Pap Smears Improve Cervical Cancer Survival
Pap smears save lives, Swedish researchers report.
March 2, 2011— -- Regular Pap smears improve the chances of surviving cervical cancer, according to Swedish research confirming the life-saving benefits of screening every three years during a woman's 20s, 30s and 40s.
The findings about the benefits of widespread testing every three years are particularly relevant for women in this country, where the U.S. Preventive Services Task Force last fall recommended that healthy women 21 to 65 undergo a Pap smear every three years, rather than continuing to make the test an annual medical ritual. The task force noted that overtesting has enormous financial and physical consequences for women.
Sweden is a good natural laboratory for studying cervical cancer survival for several reasons.
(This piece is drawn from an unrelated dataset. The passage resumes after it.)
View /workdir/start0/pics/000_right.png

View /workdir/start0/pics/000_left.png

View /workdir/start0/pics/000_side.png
It has a strong national screening program that calls women in for testing every three years from ages 21 to 50 and every five years from 51 to 60, maintains good databases tracking how they fare, and provides broad access to testing and care.
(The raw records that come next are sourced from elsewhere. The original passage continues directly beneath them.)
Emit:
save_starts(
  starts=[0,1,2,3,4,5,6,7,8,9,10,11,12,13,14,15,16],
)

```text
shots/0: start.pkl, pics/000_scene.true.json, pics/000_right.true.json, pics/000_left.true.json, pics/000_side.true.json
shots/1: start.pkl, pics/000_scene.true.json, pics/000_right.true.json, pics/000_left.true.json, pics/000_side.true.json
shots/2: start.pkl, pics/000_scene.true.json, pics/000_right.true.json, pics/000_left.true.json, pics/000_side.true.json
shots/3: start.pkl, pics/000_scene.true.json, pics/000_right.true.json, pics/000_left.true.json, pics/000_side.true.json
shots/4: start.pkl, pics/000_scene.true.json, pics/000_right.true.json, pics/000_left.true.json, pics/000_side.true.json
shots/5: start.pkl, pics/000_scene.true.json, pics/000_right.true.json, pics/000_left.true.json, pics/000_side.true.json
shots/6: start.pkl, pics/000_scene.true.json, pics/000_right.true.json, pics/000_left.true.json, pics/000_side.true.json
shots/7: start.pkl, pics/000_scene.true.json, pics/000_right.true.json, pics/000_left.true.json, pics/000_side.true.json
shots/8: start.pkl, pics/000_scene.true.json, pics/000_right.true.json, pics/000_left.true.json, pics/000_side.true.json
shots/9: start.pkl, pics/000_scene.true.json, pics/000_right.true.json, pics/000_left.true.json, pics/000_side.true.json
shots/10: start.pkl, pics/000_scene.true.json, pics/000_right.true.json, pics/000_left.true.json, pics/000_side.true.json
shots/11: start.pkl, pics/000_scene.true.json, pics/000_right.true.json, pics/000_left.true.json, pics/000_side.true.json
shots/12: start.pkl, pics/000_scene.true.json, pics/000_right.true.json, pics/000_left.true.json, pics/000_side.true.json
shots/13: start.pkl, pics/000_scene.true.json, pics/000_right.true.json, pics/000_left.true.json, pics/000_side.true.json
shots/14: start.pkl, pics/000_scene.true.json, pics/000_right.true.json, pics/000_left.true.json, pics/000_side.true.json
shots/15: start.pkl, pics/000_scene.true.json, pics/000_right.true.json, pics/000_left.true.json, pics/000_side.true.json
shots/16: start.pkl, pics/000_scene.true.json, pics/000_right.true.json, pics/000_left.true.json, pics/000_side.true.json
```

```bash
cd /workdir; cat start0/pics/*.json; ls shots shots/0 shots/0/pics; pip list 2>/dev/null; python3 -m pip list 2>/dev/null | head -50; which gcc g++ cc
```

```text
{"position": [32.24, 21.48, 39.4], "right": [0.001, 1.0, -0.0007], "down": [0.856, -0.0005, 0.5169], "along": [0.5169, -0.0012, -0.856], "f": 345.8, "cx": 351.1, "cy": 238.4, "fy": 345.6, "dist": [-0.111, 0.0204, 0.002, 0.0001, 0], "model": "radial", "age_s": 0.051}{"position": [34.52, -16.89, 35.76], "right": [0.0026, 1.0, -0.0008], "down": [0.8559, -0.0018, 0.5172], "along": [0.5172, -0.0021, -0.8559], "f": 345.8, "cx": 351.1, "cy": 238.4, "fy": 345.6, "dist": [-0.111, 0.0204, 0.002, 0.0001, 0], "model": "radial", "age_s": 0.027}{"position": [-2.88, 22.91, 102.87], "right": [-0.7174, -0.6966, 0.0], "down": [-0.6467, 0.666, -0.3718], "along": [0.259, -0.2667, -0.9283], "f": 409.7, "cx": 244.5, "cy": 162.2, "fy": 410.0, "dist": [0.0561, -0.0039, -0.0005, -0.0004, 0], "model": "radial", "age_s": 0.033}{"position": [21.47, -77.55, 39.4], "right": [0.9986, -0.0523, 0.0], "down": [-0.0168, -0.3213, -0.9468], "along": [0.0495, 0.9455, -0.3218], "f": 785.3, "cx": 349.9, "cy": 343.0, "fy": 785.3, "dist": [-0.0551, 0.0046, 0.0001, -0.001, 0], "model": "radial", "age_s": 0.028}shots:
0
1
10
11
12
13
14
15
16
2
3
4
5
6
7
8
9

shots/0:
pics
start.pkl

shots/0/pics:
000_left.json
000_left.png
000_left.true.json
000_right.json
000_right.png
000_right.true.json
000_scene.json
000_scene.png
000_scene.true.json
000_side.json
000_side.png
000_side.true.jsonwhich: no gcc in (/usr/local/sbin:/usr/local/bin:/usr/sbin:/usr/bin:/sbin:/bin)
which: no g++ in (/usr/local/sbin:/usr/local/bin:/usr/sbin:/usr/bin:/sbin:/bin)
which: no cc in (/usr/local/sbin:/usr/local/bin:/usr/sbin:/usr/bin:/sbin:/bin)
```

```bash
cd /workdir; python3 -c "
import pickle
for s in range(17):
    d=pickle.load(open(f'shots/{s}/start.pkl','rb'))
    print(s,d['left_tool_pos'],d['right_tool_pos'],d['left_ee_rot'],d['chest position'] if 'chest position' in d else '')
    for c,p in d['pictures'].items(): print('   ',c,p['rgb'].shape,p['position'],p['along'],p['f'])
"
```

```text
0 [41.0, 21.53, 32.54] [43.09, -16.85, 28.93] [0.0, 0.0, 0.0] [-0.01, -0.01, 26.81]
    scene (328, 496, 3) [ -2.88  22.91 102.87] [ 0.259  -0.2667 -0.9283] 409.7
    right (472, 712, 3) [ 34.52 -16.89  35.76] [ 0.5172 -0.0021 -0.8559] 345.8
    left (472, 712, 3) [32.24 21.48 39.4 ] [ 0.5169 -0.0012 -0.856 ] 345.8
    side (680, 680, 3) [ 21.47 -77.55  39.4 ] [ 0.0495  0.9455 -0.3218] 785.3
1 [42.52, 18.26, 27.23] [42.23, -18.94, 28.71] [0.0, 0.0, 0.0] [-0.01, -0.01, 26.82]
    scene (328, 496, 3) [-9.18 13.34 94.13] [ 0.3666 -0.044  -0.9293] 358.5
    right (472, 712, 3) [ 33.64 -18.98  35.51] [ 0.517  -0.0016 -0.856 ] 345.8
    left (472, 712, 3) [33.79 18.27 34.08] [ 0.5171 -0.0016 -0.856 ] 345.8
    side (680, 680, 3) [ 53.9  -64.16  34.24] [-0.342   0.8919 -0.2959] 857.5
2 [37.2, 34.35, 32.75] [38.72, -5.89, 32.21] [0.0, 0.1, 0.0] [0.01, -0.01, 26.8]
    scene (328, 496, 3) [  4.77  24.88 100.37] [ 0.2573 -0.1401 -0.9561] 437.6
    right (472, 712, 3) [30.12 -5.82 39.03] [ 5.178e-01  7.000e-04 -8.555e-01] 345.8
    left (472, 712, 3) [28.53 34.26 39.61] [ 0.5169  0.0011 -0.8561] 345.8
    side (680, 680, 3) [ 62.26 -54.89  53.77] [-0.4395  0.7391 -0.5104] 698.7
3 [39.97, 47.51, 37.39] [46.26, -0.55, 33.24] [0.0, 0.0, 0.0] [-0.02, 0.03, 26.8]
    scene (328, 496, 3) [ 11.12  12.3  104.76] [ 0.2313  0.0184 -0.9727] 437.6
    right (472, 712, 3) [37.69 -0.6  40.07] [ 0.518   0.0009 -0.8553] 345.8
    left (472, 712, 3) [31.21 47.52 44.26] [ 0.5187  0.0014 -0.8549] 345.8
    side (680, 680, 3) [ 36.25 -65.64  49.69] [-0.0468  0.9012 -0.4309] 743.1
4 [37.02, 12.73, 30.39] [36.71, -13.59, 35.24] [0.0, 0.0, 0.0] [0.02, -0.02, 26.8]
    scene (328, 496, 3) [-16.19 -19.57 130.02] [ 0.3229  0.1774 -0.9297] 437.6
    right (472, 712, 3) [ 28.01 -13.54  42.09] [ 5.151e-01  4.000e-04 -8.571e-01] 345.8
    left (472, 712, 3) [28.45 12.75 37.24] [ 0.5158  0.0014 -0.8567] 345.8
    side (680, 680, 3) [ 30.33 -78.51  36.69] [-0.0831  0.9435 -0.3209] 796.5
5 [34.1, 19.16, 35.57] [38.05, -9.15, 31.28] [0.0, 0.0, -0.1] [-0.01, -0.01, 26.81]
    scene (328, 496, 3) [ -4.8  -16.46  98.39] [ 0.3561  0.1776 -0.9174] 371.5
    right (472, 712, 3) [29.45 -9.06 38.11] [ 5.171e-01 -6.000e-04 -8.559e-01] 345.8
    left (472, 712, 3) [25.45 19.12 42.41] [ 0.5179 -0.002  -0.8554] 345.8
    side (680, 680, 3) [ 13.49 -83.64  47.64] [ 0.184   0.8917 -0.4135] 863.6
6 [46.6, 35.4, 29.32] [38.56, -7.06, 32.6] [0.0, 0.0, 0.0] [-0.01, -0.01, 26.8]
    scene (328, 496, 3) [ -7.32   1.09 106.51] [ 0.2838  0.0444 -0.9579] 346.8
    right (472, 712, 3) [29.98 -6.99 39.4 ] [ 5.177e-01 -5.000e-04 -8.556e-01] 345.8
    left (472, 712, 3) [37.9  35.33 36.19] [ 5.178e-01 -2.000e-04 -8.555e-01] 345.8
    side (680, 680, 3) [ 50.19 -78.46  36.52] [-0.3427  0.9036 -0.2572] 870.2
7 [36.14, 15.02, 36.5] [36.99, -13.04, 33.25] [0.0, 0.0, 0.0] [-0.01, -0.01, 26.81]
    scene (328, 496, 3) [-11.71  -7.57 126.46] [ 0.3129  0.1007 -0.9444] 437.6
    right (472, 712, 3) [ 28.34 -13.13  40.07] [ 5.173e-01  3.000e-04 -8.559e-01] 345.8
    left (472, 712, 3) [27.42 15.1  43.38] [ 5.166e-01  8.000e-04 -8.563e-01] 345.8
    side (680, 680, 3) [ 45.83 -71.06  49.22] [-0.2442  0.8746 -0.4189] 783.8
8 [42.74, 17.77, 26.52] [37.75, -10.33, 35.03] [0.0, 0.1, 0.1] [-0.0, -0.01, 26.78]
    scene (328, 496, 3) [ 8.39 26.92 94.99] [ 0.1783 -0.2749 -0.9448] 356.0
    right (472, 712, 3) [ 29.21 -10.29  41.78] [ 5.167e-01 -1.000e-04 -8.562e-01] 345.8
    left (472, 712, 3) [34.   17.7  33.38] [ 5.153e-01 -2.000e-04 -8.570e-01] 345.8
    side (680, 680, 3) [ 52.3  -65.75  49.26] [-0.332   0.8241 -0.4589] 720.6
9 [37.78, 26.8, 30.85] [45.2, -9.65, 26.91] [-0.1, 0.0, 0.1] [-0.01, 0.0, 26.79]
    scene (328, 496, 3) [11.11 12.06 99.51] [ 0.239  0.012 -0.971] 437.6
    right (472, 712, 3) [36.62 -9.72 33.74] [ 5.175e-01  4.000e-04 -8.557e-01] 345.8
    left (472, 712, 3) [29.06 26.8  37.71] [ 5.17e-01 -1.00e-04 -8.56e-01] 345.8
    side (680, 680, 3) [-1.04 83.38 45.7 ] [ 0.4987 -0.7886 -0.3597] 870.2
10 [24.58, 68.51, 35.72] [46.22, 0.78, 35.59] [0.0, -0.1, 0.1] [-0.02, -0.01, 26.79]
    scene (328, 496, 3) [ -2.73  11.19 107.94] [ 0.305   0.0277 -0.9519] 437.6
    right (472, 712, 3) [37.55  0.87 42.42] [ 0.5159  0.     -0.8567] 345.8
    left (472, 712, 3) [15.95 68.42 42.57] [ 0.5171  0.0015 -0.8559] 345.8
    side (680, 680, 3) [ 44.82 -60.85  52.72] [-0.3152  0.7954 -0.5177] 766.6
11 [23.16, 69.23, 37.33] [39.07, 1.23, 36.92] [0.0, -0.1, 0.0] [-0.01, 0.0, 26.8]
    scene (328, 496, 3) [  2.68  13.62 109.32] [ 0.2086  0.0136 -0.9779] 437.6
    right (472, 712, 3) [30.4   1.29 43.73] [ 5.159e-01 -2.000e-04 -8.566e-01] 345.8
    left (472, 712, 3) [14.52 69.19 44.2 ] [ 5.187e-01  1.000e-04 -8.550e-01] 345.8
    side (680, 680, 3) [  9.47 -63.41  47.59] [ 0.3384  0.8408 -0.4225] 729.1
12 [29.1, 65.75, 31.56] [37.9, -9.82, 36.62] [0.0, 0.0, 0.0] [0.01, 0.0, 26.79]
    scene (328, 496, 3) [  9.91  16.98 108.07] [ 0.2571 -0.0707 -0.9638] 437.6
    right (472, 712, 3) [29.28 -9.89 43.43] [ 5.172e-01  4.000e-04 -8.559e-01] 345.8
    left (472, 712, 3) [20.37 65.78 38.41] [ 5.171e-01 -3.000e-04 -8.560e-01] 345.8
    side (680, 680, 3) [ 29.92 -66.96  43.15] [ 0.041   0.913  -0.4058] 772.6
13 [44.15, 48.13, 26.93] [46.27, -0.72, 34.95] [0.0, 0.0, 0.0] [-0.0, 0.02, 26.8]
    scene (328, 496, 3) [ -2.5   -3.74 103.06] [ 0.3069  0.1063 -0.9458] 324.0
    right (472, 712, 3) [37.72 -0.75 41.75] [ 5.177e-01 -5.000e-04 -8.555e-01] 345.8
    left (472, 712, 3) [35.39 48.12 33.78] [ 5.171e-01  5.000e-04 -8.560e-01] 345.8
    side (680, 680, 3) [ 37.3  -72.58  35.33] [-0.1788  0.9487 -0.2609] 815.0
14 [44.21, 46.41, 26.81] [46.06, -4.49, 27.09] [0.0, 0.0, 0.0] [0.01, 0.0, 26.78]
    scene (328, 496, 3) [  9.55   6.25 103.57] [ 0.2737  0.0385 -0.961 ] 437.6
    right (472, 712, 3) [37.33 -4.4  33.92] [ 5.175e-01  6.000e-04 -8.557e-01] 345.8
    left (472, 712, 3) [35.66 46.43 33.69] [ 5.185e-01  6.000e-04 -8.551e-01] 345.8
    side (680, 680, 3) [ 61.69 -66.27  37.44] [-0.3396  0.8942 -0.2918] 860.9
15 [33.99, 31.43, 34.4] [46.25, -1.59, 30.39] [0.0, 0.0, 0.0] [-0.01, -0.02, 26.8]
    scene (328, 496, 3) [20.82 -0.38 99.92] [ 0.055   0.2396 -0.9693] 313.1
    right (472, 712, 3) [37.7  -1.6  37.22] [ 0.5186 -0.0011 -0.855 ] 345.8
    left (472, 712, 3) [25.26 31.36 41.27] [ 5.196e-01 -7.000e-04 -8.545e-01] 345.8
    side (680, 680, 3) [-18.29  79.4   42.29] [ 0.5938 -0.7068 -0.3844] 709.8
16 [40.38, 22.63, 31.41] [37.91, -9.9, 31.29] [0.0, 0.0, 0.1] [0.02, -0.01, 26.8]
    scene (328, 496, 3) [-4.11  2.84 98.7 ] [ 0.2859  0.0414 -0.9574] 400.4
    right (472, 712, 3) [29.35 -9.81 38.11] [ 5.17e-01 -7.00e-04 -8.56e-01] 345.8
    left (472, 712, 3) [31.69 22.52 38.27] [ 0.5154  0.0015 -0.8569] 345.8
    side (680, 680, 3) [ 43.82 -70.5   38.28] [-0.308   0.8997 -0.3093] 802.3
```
"This is an excellent study and helpful for the screening message," said Dr. Mark Einstein, director of gynecologic oncology at Montefiore Medical Center in the Bronx, N.Y. "In such a highly accessible health system as there is in Sweden with registries that are the envy of the world, this study shows that Pap testing impacts survival from cervical cancer. It also tells us that Pap tests are still an essential part of cervical cancer screening."
Einstein noted that cervical cancer used to be the No. 1 cancer killer of women in the early 20th century, but that after the adoption of widespread measures that today also include testing for human papillomavirus (HPV), a sexually transmitted infection responsible for the vast majority of cervical malignancies, as well as HPV vaccination, "cervical cancer does not even make the top 10 prevalent cancers in U.S. women anymore."
However, he said, "In the United States, more than half of women who get cervical cancer have never been screened or have been under-screened."
Swedish women diagnosed with cancer detected through a Pap screen within the previous six months had a better prognosis than those diagnosed because they came in with symptomatic cancer, the researchers from Uppsala University and the Karolinska Institute reported. In addition, women whose symptomatic cancer was diagnosed during the three or five years between regular tests fared better than symptomatic women who were overdue for repeat screening, they found.
Their results, based on a study of the 1,230 Swedish women diagnosed with cervical cancer between 1999 and 2001, and followed for an average of 8.5 years afterward, appeared online Thursday in the British Medical Journal.
The researchers sought to determine whether detection of cervical cancer by screening resulted in a better prognosis or just resulted in earlier diagnosis, and found that the prognosis indeed was better if the testing caught the cancer. Looking at the big picture, they found that screened women whose cancer was picked up by a Pap test had a higher so-called cure rate (meaning they survived cancer-free) than those whose cancers were found after they already had symptoms.
"This is an important observation because this was a prospective study with a decent-sized study group," said Dr. Matthew Anderson, a gynecologic cancer specialist at Baylor College of Medicine in Houston, Texas. "Outcomes are a whole lot better if you catch the disease early. It's more treatable, less likely to have developed metastases and can be treated less aggressively with likely fewer side effects and complications."